On Aug 11, 2015 12:11 AM, "Sergio Demian Lerner" <sergio.d.lerner@gmail.com> wrote:
> What I'm saying is that this ratio may have improved 20x since miners began using the TheBlueMatt relay network, so deteriorating the ratio 2x does not put miners in a unknown future, but in an future which is far better than the state they were a year ago.
It's still worse than doubling the block size, which was your main argument.
> But SPV mining has improved the ratio another 2x (because headers can be pushed even faster, fit in a single network packet, and can do without inv/getdata round-trips because they basically "pay" for the bandwidth usage by its own proof of work).
> With a better wire protocol you can "propagate" a 10 MB block faster that the time it takes currently to propagate an empty block.
> So 10x deterioration of the ratio would be still something acceptable.
So yes, better relay protocols (whether you consider "SPV mining" a form of that or not) reduce the effect of the block size. That does not give any benefit for reduced interblock times.
Your argument seems to be "centralization pressure is not bad now, because it already improved a lot... so we can make it worse again by reducing interblock time"? I disagree that it is not bad, and shorter blocks have other downsides which were already mentioned.
>> Also, you seem to consider SPV mining a good thing?
>
> I'm not saying it's a good thing.
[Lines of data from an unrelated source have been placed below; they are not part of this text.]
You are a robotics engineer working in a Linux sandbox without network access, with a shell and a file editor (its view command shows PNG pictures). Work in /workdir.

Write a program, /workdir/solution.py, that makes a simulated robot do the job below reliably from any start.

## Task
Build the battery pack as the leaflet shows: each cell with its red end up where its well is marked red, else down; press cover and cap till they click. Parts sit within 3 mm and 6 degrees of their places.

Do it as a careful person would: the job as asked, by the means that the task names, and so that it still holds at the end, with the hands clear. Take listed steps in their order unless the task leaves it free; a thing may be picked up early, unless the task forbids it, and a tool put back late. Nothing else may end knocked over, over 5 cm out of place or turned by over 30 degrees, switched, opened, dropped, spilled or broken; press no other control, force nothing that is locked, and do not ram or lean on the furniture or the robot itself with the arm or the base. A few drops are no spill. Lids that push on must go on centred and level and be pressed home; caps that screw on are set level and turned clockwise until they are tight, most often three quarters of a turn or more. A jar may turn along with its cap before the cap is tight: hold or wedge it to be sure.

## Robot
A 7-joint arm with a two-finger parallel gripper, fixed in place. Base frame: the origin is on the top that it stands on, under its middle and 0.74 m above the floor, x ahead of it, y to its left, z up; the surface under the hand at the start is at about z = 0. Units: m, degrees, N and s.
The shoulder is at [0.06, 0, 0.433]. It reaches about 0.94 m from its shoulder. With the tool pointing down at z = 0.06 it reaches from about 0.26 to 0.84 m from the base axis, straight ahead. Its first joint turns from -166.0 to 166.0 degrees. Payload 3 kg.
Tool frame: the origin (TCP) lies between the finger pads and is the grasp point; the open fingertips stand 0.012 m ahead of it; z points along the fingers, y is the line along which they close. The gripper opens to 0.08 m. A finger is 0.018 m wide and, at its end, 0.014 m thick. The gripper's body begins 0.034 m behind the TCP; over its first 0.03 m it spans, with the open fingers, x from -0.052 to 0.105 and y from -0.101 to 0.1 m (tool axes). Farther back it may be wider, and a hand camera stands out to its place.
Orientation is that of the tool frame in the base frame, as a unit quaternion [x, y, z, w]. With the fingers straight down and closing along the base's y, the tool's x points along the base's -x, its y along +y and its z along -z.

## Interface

I'm saying that it's impossible to avoid. It's a real incentive. It must exists so Bitcoin is incentive compatible. We can talk for hours and hours and we won't prevent miners from doing it. I predicted it back in 2013, without even being a miner myself. It's here to stay. Forever. It's a pity Greg chose that awful name of "SPV" mining instead some cool name like "Instant" mining that we could market as Bitcoin latest feature :)
>> It requires trust between miners that know eachother, and fundamentally breaks the security assumption of SPV clients...
>
> No is does not.
The SPV security assumption is that no hashrate majority will collude in order to make my transactions incorrectly look confirmed.
With validation-less mining, even a 0.1% hashrate that is part of a group with 60% hashrate is enough to make that happen.
Of course they won't intentionally do that. No other miner would agree to do validation-less mining with them again, making it harder for them to compete. So it is not permissionless: you get higher profitability by making an agreement with the largest hashrate. I think that is a much worse centralization effect than having an optional centralized relay network available... there could even be multiple such networks.
> The incentive follows directly from the cheating cost (the subsidy). Even if I don't know you, I know you wouldn't waste 25 BTC to try to cheat me for 25 BTC with a probability of 1/100, that's for sure. On average, you loose 24.75 BTC per cheat attempt.
Per cheat attempt, or per bug.
> SPV mining incentive will stay until there is no subsidy, as many other incentives. SPV mining also must be there to prevent malicious actors from DoS-ing the relay network. If it's there, then the DoS incentive disappears.
>
> Let's code "instant" mining into Bitcoin Core, and do it right.
I thought about this too. Since headers-first it would be trivial to do: if our best header is ahead of our best block, hand out an empty template in createblocktemplate, and we're done.
Unfortunately, Greg Maxwell pointed out that this (even with a time limit) amplifies selfish mining, since I can propagate headers before propagating blocks, in order to make others temporarily work on top of my chain.
> Also as Michael Rudy points out, higher block rate means lower variance, and that's good for miners. Last, as I already said, having a lower average block interval strengthens Bitcoin value proposition, so miners would be delighted that their bitcoins are more worthy.
Only a small constant factor, but yes.